Это почерк дьявола, а не Бога,

Это дьявол под маской Бога

Внушает надежду там, где надежды нет.

 

Но если ты входишь во тьму, а она бела,

Прыгнул, а у тебя отросли крыла, –

То Бог, или ангел, Его посредник,

С хурмой «Тамерлан» и тортом «Наполеон»:

Последний шанс последнего из последних,

Поскольку после последнего – сразу Он.

 

Это то, чего не учёл Иуда.

Это то, чему не учил Дада.

Чудо наступает там, где, помимо чуда,

Не спасёт никто, ничто, никогда.

А если ты в бездну шагнул и не воспарил,

Вошёл в огонь, и огонь тебя опалил,

Ринулся в чащу, а там берлога,

Шёл на медведя, а там их шесть, –

Это почерк дьявола, а не Бога,

Это дьявол под маской Бога

Отнимает надежду там, где надежда есть.

Жизнь выше литературы, хотя скучнее стократ…

 

Жизнь выше литературы, хотя скучнее стократ.

Все наши фиоритуры не стоят наших затрат.

Умение строить куры, искусство уличных драк –

Всё выше литературы. Я правда думаю так.

 

Покупка вина, картошки, авоська, рубли, безмен

Важнее спящих в обложке банальностей и подмен.

Уменье свободно плавать в пахучей густой возне

Важнее уменья плавить слова на бледном огне.

 

Жизнь выше любой удачи в познании ремесла,

Поскольку она богаче названия и числа.

Жизнь выше паскудной страсти её загонять в строку,

Как целое больше части, кипящей в своём соку.

 

Искусство – род сухофрукта, ужатый вес и объём,

Потребный только тому, кто не видел фрукта живьём.

Страдальцу, увы, не внове забвенья искать в труде,

Но что до бессмертия в слове – бессмертия нет нигде.

 

И ежели в нашей братье найдётся один из ста,

Который пошлёт проклятье войне пера и листа,

И выскочит вон из круга в размокнутый мир живой –

Его обниму, как друга, к плечу припав головой.

 

Скорее туда, товарищ, где сплавлены рай и ад

В огне весёлых пожарищ, – а я побреду назад,

Где светит тепло и нежаще убогий настольный свет –

Единственное прибежище для всех, кому жизни нет.

* * *

 

Жизнь – это роман с журналисткой.
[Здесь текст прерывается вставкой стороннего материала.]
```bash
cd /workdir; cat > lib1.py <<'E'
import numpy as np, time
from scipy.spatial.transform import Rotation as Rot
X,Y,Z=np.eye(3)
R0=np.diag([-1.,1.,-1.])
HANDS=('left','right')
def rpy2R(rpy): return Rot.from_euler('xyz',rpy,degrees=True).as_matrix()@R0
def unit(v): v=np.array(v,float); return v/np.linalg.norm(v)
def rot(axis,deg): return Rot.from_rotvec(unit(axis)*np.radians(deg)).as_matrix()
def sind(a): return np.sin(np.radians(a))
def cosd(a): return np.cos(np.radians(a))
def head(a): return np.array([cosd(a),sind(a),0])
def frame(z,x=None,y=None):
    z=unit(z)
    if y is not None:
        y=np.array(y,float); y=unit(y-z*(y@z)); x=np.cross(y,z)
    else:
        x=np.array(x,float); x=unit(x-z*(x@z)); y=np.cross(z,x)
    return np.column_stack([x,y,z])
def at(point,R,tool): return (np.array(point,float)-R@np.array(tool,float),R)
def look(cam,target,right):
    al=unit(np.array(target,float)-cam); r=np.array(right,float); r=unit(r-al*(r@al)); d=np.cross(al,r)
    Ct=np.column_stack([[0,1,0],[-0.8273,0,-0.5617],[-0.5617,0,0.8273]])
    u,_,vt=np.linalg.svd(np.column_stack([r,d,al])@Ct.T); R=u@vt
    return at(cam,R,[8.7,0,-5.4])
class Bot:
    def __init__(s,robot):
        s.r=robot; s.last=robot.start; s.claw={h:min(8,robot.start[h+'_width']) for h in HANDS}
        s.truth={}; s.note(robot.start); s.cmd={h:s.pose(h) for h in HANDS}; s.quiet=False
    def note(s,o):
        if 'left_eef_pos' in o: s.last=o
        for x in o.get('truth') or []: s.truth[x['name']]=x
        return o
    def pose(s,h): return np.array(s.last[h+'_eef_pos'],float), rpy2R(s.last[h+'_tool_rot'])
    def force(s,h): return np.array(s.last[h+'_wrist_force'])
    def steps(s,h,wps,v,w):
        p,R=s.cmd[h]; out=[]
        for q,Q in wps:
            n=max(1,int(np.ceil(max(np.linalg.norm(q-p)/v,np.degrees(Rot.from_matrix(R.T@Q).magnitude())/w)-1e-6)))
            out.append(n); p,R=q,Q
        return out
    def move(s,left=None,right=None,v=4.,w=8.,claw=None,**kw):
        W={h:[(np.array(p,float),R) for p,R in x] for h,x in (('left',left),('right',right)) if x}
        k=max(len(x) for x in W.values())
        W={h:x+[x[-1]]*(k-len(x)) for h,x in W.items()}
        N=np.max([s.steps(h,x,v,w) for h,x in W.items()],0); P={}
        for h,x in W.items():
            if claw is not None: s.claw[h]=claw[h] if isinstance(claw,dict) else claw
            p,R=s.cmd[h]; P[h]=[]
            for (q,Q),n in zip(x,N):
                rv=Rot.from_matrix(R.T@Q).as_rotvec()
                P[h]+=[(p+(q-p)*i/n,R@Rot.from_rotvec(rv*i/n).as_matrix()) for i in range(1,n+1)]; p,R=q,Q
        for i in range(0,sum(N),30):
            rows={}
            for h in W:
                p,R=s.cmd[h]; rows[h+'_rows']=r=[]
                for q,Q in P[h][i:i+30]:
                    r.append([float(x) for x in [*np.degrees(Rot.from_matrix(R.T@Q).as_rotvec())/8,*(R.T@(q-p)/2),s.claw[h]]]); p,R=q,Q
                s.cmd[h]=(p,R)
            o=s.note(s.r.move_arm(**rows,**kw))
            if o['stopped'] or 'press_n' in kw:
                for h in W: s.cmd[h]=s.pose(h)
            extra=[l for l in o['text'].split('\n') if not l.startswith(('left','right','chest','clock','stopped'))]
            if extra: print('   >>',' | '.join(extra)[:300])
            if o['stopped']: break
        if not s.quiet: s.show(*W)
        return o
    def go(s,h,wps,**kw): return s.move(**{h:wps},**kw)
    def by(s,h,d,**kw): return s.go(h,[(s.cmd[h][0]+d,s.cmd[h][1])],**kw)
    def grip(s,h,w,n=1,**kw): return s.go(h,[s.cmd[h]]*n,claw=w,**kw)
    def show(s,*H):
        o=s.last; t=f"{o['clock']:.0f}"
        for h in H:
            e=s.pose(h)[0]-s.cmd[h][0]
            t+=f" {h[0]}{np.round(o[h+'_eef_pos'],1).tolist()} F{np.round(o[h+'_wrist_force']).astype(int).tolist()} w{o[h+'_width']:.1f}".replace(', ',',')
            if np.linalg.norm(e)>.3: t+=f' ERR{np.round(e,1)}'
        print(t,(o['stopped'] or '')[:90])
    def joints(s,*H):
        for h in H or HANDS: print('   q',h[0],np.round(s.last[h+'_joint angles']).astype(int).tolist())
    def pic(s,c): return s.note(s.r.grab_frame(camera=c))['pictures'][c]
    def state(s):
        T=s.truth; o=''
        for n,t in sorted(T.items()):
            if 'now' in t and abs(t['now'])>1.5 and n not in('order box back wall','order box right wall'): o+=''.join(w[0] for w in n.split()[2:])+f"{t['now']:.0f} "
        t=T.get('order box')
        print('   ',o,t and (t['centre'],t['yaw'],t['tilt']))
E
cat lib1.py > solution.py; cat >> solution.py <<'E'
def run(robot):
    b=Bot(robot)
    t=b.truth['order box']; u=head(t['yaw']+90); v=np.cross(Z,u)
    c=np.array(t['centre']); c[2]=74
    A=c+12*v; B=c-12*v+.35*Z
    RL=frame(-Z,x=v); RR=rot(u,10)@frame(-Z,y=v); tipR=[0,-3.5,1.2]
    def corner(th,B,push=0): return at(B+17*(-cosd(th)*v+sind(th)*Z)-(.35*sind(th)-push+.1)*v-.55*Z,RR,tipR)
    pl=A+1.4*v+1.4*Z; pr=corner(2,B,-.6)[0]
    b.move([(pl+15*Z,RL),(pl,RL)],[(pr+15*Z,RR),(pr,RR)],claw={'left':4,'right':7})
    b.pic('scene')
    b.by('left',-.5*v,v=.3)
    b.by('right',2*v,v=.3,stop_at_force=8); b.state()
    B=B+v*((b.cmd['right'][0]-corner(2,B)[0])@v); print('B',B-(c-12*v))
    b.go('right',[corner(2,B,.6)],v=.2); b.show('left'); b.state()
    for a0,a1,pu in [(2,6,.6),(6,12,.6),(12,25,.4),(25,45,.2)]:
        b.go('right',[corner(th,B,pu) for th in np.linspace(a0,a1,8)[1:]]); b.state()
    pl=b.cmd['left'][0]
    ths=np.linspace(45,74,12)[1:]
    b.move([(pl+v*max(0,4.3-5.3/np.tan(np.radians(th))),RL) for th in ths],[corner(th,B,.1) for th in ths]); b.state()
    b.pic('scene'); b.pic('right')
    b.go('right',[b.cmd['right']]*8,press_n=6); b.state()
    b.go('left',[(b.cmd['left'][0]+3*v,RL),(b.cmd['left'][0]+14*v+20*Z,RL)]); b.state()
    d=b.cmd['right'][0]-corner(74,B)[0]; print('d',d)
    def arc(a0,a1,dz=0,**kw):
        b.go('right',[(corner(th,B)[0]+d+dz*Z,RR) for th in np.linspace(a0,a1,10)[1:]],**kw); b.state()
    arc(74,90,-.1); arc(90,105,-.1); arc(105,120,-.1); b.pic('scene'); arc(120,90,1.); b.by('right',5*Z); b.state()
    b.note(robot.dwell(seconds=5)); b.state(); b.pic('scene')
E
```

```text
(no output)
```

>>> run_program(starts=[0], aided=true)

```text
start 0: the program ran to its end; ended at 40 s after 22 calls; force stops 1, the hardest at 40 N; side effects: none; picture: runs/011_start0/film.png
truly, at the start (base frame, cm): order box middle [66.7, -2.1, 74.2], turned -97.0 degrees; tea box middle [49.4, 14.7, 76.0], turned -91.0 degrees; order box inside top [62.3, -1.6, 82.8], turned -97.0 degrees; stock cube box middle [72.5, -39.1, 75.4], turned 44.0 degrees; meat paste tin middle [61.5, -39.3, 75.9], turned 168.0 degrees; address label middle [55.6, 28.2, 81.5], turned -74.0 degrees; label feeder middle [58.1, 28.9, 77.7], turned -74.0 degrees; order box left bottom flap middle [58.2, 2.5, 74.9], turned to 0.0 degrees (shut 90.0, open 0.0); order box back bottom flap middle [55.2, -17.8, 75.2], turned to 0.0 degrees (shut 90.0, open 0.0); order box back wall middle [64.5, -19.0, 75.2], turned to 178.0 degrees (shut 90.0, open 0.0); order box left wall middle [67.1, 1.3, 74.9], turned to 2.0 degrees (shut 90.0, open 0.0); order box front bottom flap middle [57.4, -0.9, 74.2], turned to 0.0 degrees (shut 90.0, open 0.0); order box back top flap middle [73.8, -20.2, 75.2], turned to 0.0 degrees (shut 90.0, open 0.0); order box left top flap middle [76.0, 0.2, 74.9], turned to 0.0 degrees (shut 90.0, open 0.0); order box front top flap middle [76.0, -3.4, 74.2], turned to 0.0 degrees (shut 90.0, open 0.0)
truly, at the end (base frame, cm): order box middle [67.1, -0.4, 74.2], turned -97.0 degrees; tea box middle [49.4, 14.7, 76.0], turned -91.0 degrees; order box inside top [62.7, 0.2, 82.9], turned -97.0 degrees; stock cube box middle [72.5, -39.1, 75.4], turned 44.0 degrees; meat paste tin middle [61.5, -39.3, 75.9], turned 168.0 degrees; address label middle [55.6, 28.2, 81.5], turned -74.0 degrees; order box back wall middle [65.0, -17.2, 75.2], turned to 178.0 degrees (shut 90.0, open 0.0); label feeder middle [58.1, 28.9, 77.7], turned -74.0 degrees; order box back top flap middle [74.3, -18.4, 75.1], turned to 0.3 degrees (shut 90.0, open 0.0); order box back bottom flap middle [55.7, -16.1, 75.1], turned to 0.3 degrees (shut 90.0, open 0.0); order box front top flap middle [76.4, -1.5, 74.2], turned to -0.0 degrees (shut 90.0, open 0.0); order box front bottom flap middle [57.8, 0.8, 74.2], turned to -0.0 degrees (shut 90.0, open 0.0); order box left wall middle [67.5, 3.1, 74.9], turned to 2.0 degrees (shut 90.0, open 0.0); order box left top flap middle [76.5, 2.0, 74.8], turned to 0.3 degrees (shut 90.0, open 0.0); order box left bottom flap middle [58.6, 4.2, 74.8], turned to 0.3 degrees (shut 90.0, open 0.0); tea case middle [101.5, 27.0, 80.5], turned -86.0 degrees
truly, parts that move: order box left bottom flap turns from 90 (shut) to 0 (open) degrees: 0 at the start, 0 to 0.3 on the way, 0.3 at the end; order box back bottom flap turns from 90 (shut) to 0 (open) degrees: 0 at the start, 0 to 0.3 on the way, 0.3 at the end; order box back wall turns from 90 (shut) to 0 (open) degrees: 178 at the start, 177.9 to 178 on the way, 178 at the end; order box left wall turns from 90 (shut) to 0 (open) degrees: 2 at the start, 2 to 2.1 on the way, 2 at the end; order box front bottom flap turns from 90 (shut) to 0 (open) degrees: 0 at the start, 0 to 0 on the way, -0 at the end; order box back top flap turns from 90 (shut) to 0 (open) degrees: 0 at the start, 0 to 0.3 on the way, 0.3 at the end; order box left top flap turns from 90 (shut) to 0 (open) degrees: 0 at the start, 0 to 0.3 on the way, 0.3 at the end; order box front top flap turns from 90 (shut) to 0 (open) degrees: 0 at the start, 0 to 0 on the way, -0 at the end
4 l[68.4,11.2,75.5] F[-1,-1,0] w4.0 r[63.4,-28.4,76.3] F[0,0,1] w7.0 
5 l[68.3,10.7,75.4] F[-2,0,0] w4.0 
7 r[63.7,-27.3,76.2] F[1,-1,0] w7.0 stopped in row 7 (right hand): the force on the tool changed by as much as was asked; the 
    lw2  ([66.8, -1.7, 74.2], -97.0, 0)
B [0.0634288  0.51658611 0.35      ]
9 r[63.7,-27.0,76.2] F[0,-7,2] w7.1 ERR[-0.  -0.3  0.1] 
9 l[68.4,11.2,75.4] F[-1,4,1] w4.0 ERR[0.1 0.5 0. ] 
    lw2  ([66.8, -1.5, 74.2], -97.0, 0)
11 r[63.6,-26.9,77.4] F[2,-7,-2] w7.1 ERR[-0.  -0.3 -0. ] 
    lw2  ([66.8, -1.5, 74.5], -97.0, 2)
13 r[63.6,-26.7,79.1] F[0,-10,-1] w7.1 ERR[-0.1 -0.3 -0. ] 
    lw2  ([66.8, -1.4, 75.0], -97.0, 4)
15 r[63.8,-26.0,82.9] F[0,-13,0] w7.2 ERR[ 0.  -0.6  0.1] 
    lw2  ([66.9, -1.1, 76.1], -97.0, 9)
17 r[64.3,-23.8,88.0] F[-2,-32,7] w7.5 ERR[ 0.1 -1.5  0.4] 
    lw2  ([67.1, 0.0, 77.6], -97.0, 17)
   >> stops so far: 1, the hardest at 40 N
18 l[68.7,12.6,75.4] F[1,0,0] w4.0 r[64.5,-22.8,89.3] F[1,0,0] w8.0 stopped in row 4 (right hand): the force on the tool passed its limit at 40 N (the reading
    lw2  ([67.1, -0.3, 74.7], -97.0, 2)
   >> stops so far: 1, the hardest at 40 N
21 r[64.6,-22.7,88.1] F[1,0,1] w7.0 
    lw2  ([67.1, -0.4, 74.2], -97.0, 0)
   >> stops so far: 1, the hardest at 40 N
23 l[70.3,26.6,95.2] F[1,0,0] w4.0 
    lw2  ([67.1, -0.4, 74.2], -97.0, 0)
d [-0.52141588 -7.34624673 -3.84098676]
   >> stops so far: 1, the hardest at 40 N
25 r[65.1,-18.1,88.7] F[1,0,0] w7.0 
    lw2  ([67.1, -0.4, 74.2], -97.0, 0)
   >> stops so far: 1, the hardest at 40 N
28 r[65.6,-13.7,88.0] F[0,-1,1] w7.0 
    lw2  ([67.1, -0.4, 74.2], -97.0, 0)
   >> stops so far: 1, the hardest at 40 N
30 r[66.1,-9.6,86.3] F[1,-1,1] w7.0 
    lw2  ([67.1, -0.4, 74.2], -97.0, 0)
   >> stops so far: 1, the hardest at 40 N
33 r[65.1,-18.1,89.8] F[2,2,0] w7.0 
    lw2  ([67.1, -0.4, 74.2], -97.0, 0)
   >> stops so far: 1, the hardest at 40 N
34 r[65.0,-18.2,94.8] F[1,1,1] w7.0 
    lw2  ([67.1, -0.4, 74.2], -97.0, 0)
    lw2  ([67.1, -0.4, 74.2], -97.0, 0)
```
Стремительных встреч череда

С любимой, далёкой и близкой, родной, не твоей никогда.

Поверхностна и глуповата и быстро выходит в тираж, –

Всегда она там, где чревато. И я устремлялся туда ж.

За склонной к эффектам дешёвым, впадающей в удаль и грусть,

Питающей слабость к обновам китайского качества – пусть.

Зато мы её не подселим в убогое наше жильё.

Порой её нет по неделям. Люблю и за это её.

Не жду ни поблажек, ни выгод. Счастливей не стал, но умней.

Я понял: единственный выход – во всём соответствовать ей.

Мы знаем, ты всех нас морочишь и всем наставляешь рога.

Как знаешь. Беги куда хочешь. Не так уж ты мне дорога.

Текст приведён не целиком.